She shook her head. “Amateurs. But with half a million on your head, even my grandmother would be tempted.” She gave an admiring look. “You drove all the way here with a bullet hole through your leg? That’s a good eight hours.”

“I used my sweatshirt as a compress to stop the bleeding. After that it was a matter of gritting my teeth and hoping shock didn’t set in. Amazing what you can do when you’re motivated. Like running for your life.”

“Why didn’t you head back to Minnesota?”

“I figured they’d be watching for me there.”

“You’re probably right. Lucky you had family to fall back on up here.”

“My cousin doesn’t think so.”

“How soon before you can move?”

“I can move now, just not very far or very fast.”

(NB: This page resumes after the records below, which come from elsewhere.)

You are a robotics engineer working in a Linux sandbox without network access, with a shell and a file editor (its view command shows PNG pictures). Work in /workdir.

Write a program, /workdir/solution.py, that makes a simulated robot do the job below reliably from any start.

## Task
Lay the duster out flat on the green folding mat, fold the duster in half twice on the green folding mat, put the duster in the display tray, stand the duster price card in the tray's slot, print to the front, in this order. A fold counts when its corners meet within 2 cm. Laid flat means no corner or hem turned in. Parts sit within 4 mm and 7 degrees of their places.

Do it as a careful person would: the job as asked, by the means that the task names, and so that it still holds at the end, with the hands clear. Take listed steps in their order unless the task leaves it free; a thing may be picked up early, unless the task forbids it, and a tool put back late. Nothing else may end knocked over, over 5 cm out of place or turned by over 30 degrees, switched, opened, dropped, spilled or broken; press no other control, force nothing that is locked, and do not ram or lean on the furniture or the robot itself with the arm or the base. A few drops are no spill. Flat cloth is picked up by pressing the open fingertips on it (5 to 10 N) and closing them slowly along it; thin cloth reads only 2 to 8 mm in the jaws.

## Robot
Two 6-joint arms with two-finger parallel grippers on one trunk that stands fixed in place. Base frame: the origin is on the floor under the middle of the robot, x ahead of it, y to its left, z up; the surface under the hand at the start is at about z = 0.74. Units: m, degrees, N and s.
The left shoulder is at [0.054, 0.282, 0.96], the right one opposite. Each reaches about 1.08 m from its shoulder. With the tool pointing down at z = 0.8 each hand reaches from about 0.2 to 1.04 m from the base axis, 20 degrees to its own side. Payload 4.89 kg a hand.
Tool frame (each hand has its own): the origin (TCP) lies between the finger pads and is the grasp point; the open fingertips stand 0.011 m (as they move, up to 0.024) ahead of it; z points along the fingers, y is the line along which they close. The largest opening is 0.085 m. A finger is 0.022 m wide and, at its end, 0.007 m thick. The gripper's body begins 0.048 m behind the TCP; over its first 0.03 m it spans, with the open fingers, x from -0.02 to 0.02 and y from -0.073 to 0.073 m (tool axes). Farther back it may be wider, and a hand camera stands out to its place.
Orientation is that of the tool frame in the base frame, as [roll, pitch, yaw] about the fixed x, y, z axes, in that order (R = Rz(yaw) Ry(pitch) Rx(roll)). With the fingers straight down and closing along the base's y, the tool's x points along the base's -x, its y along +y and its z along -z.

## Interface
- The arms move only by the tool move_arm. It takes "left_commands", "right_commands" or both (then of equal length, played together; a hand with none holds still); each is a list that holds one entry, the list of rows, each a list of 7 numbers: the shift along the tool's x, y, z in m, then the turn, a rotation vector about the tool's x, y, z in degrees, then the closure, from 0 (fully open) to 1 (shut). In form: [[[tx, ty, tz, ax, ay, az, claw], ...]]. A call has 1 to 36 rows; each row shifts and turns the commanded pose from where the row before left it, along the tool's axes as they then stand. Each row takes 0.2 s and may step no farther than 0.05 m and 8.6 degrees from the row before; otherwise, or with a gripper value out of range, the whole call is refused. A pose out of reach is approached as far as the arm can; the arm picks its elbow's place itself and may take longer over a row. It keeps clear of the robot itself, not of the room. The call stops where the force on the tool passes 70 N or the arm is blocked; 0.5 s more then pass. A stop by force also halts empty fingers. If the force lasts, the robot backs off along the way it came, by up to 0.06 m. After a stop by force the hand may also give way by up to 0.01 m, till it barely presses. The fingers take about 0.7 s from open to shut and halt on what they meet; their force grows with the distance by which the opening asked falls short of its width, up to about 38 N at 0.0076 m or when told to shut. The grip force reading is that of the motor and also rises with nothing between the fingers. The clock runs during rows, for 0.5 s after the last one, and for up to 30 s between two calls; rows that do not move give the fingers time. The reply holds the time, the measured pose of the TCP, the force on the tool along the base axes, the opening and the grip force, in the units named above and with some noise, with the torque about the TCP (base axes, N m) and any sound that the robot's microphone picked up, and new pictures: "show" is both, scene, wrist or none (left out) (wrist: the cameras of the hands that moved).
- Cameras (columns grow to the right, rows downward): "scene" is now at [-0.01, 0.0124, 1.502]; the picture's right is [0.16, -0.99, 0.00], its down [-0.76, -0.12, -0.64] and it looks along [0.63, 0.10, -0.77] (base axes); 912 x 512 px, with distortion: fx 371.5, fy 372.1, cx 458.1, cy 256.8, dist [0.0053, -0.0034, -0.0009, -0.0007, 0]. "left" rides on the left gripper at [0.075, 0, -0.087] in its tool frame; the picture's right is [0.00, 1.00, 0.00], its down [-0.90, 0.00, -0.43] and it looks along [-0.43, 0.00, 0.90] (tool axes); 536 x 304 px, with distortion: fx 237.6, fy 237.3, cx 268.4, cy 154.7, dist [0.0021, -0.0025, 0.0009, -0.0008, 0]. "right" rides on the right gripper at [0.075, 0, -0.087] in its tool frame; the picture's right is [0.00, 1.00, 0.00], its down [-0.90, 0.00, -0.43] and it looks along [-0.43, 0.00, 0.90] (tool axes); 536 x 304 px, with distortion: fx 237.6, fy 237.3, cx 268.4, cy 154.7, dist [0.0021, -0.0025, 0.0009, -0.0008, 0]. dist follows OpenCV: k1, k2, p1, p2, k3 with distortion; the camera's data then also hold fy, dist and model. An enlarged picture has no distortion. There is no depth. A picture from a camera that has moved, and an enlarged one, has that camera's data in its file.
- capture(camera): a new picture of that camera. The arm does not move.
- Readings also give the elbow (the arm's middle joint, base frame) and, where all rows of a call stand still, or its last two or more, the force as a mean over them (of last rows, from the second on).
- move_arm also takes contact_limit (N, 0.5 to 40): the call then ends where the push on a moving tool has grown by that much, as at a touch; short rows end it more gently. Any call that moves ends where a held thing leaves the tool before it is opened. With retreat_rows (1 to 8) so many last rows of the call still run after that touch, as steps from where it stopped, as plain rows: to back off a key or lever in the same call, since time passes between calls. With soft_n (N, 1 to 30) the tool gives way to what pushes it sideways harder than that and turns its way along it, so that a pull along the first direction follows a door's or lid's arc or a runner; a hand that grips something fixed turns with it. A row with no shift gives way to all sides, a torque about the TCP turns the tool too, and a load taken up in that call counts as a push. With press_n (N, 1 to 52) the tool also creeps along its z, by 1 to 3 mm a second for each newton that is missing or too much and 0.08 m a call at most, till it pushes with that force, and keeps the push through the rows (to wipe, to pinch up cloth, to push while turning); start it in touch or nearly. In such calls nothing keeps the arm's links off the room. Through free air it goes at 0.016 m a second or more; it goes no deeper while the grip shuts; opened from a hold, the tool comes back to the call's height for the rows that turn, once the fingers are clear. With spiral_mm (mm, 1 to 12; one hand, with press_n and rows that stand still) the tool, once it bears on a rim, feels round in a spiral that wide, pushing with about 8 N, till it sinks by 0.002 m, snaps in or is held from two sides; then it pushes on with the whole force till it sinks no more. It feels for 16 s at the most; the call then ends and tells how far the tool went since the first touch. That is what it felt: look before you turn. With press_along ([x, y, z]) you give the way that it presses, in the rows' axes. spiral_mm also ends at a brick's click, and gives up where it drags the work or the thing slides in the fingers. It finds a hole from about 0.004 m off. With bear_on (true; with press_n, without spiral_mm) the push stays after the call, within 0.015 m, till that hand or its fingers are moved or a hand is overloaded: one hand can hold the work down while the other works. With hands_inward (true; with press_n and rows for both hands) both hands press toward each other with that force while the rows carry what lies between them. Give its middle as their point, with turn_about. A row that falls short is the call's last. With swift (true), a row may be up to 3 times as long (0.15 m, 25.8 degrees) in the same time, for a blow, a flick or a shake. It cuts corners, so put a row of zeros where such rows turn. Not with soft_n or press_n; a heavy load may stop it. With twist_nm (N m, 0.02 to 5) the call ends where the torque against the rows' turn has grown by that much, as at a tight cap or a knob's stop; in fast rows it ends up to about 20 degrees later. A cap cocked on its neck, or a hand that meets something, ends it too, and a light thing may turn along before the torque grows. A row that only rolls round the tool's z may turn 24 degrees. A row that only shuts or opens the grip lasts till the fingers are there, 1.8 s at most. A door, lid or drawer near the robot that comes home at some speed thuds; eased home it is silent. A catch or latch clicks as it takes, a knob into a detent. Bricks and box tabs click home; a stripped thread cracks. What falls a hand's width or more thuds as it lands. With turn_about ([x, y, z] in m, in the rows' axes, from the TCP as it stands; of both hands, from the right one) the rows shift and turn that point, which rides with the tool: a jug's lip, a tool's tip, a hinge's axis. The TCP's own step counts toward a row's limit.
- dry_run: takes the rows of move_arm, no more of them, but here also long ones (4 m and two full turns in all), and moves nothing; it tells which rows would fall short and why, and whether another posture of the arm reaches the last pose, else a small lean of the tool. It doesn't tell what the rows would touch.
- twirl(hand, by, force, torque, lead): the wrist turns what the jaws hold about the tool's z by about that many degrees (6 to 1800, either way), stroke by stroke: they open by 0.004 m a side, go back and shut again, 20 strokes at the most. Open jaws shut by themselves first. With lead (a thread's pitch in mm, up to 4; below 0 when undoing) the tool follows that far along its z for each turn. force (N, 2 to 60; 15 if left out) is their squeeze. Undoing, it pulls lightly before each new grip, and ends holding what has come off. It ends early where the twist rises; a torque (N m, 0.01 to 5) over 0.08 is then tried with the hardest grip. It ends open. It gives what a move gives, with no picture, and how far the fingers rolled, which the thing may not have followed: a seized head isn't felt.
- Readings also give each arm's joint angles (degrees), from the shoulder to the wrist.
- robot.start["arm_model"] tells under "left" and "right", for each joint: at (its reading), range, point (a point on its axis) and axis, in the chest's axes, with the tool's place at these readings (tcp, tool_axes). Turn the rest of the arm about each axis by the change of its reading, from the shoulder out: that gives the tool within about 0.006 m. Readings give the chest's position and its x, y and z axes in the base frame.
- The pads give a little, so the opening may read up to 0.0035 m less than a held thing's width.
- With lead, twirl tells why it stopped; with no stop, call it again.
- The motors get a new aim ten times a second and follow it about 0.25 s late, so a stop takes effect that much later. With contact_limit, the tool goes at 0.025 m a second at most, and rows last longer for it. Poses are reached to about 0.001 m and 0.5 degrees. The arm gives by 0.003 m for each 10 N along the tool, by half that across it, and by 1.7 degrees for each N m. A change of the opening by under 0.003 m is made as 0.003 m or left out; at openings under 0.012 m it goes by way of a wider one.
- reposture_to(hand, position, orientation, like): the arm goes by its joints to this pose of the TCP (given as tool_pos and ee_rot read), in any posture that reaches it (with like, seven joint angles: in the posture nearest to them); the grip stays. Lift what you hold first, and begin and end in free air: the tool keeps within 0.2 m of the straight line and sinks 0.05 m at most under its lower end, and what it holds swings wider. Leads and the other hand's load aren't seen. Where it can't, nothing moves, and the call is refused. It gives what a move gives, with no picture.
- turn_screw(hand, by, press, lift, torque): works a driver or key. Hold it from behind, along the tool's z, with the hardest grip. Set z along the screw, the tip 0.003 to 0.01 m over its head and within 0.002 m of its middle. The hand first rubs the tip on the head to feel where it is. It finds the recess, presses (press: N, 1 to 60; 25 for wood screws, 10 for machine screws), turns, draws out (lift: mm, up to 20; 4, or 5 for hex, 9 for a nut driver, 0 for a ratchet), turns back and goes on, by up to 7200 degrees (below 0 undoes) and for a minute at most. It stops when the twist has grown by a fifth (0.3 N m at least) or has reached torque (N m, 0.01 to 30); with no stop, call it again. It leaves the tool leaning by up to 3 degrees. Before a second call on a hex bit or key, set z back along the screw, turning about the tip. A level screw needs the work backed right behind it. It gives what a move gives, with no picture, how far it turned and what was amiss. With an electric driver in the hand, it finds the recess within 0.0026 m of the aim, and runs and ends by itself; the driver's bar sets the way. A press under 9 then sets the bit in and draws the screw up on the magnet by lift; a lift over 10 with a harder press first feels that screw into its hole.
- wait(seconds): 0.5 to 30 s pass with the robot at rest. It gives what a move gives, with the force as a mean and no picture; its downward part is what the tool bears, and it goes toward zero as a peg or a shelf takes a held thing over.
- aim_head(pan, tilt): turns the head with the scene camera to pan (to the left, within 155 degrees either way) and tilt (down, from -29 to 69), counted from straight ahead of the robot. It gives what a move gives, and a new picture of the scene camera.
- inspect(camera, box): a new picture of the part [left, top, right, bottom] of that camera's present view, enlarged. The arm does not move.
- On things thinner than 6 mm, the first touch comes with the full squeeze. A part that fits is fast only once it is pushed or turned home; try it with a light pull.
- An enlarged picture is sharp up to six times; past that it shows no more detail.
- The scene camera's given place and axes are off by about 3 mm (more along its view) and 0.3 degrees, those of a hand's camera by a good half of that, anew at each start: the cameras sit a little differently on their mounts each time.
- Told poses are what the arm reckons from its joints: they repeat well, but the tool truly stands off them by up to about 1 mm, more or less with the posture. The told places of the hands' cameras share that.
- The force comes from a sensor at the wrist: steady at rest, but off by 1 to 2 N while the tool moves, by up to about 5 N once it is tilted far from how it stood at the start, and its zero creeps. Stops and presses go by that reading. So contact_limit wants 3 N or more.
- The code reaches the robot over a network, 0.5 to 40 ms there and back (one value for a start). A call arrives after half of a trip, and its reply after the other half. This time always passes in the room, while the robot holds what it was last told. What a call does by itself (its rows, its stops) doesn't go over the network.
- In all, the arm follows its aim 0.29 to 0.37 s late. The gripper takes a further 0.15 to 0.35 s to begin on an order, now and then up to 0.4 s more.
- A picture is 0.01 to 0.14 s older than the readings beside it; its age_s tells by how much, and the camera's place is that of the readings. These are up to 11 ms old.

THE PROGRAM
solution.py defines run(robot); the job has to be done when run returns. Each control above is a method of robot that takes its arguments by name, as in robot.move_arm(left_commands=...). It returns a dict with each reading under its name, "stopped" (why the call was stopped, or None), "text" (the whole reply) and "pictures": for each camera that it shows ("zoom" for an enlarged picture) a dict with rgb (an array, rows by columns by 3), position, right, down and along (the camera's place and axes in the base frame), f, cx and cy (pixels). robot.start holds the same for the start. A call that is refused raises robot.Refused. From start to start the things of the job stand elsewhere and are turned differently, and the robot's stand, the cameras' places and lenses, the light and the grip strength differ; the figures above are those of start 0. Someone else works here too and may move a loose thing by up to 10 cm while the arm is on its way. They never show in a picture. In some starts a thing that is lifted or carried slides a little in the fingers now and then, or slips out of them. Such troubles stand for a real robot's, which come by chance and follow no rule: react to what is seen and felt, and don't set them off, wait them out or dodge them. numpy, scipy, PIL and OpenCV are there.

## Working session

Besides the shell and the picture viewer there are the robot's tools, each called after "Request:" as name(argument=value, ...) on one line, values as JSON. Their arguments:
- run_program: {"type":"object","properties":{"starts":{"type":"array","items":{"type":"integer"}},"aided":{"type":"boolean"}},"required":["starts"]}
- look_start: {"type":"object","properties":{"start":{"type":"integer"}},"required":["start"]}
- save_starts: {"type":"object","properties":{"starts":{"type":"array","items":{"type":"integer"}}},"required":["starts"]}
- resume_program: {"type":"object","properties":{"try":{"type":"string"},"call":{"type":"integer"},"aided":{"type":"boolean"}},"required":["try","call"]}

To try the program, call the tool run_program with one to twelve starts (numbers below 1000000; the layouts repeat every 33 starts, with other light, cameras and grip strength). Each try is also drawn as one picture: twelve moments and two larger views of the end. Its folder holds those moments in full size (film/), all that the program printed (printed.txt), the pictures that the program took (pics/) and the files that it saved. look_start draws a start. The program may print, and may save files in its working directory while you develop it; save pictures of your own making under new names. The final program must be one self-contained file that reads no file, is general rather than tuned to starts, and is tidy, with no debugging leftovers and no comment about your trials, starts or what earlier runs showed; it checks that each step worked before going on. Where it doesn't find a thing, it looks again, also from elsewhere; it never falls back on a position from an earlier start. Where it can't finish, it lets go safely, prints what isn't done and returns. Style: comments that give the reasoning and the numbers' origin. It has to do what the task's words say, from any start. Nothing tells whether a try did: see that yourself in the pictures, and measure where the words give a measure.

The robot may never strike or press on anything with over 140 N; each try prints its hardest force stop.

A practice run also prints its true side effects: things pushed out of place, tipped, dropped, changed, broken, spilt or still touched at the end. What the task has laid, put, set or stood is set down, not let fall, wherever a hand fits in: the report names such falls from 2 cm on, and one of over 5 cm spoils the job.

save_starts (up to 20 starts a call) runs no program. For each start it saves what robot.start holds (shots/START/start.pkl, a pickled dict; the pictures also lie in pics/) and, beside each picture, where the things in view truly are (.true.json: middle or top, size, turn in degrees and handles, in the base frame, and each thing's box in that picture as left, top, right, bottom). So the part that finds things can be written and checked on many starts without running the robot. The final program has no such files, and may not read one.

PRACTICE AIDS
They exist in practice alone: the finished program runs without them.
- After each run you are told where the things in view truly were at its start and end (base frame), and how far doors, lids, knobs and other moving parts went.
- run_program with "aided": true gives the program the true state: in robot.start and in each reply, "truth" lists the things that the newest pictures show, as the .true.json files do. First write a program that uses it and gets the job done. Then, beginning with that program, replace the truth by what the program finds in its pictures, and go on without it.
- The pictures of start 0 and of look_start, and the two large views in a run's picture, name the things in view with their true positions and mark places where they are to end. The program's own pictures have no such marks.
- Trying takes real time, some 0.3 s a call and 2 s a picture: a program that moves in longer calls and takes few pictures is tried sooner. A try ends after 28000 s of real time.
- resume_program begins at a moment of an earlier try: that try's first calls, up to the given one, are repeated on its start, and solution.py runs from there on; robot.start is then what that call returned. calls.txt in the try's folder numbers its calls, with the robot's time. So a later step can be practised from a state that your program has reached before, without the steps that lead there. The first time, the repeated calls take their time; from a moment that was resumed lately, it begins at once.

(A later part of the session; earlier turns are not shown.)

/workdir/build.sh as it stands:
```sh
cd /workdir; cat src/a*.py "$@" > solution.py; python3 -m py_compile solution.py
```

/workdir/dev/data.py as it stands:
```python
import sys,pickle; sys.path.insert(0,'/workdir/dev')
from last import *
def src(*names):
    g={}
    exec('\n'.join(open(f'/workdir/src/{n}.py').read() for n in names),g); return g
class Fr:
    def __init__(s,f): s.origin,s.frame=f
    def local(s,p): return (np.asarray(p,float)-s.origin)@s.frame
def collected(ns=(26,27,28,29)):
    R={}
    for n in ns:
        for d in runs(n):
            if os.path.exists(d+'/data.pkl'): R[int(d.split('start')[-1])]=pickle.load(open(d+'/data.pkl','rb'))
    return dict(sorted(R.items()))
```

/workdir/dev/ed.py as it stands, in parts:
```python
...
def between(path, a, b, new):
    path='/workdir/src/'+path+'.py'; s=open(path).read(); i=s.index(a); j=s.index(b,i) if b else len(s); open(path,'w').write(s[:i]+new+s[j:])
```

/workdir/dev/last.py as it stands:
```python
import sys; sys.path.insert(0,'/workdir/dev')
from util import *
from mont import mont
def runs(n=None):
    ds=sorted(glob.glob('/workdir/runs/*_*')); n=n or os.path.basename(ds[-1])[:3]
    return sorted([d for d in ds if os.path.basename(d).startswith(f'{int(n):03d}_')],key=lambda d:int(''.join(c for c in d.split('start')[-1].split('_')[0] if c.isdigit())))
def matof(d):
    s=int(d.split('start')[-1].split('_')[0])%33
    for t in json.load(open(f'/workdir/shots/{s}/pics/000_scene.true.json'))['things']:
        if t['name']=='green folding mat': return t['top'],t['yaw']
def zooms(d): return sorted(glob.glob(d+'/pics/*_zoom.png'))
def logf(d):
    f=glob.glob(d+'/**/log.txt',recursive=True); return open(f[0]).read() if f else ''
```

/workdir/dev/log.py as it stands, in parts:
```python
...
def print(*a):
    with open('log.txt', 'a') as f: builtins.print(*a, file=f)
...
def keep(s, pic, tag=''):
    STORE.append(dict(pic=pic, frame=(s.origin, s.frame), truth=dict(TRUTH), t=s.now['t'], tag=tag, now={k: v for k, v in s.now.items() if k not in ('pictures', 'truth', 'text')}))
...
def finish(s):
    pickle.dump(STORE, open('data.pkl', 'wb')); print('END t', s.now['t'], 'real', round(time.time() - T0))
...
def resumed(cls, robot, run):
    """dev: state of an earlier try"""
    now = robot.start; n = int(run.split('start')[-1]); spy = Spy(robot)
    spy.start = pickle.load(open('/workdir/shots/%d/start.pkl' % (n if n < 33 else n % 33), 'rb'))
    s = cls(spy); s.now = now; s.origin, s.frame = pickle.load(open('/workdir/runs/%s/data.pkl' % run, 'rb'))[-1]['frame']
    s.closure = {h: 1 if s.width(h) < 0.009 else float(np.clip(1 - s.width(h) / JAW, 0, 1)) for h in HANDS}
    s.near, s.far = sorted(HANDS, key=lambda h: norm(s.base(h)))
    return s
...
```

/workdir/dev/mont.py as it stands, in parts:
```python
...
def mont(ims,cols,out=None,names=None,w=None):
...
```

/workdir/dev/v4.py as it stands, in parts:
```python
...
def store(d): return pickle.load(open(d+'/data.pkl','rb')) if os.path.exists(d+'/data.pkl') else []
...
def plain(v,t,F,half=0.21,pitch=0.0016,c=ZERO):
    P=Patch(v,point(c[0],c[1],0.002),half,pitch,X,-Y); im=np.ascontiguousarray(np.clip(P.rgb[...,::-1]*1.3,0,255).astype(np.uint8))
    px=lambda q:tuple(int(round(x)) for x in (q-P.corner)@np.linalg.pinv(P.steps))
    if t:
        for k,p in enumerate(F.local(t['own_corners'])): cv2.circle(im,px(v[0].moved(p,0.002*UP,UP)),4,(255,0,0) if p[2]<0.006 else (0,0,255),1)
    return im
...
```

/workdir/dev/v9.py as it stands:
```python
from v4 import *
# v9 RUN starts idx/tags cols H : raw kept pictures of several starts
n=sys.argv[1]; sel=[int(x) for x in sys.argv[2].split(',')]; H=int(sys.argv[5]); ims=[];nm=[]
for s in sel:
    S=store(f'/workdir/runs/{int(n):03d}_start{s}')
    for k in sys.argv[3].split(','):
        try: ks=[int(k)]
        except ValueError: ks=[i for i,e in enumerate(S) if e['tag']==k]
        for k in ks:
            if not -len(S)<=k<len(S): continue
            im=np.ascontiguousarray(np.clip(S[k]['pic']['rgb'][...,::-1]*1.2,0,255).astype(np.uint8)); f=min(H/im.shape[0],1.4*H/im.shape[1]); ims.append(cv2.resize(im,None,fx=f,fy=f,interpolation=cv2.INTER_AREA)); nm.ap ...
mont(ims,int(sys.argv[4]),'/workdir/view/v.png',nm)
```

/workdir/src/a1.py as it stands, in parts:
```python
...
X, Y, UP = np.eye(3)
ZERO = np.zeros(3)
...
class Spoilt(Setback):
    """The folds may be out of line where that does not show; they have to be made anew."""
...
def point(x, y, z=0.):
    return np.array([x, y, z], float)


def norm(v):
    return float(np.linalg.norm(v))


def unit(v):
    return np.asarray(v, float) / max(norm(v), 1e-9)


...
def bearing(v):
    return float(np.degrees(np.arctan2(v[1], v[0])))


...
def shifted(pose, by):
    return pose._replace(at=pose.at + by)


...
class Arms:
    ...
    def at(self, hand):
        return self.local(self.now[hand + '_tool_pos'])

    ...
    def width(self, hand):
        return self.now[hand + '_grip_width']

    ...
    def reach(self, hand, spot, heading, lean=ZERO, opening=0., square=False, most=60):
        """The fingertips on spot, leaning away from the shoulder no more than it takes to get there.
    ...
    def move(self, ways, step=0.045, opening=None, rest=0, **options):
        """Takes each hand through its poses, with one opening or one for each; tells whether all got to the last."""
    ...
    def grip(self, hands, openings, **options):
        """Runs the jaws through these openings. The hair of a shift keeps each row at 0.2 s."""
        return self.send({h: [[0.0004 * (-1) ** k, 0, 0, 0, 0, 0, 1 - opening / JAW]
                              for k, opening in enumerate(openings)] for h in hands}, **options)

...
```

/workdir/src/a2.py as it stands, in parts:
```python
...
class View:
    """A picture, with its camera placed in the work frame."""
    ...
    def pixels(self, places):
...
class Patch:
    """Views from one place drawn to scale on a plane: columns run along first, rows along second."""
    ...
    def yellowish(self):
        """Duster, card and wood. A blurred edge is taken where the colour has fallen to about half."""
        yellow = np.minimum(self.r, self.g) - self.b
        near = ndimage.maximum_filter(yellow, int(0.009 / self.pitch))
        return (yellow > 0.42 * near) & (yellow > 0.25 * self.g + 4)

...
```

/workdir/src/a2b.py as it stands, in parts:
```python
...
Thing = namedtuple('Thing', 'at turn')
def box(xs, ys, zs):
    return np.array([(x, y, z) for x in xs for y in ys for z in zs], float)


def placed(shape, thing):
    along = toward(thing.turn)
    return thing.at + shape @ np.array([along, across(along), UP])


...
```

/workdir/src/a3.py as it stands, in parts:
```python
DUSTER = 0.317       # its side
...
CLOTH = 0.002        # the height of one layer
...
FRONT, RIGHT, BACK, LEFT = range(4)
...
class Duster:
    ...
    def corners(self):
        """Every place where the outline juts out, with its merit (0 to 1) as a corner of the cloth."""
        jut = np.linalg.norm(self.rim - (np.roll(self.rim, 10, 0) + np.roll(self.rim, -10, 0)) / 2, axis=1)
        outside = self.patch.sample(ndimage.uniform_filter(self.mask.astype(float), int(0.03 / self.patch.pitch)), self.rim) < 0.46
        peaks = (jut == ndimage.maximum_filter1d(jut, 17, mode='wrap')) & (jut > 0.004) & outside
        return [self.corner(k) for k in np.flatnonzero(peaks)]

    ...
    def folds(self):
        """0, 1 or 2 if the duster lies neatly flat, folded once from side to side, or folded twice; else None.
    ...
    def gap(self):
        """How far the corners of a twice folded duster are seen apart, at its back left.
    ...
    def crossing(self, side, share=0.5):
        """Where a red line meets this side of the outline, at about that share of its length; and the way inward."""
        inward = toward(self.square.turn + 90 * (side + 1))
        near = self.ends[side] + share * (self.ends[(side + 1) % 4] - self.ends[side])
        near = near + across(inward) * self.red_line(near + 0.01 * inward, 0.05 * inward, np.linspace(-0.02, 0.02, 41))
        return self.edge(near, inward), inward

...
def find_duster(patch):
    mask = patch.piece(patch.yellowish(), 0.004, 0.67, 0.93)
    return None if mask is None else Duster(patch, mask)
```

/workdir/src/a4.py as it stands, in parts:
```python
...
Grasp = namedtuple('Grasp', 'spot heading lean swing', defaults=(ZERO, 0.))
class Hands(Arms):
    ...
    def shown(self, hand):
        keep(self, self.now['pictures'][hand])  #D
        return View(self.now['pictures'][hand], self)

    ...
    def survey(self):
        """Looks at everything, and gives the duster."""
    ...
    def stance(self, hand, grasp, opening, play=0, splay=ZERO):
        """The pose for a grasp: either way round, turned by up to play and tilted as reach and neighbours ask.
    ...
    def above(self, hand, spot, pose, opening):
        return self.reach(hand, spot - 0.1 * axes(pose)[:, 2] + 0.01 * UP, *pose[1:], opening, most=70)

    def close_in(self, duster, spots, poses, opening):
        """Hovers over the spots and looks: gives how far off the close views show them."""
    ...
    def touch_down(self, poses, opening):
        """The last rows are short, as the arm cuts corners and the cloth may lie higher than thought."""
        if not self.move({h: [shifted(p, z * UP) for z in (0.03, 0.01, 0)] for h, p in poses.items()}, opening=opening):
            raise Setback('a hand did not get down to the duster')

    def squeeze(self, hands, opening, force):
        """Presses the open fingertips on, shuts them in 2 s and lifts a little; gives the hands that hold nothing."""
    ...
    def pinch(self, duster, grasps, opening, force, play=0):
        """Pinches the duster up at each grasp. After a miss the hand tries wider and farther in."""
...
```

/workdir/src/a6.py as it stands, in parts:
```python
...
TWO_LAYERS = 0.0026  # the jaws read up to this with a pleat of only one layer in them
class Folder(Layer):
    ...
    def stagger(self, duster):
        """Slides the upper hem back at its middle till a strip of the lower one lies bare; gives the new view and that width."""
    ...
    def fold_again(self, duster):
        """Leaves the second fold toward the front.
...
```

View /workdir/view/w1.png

“On my way into town, I saw a sign: Home of the Bobcats. 1980 Class C State Football Champions. A place like this is dead center in the middle of nowhere. You’re four hundred miles from Chicago. Who would think to look for you here? You might as well stay put.”

Cork wasn’t a hundred percent convinced. “With his money, Jacoby can throw a big net,” he said. “Tell me about Lou.”

“The Winnetka police are keeping a lid on everything about Ben’s murder, so I don’t know.”

The door opened. Cork had never seen anybody move as fast as Dina. She was out of her chair and had spun around before he could blink.

Ren was obviously startled by her presence, but he looked even more surprised by the gun that had materialized in her hand from nowhere.

“Easy, Dina,” Cork said. “It’s Ren. He’s family.”

She was a woman like the cougar Ren had imagined. Her hair was that color, her movement that swift, her eyes that focused, knowing, and hungry. She was probably the size of the cougar, too, should the animal stand on its hind legs. She looked every bit as dangerous.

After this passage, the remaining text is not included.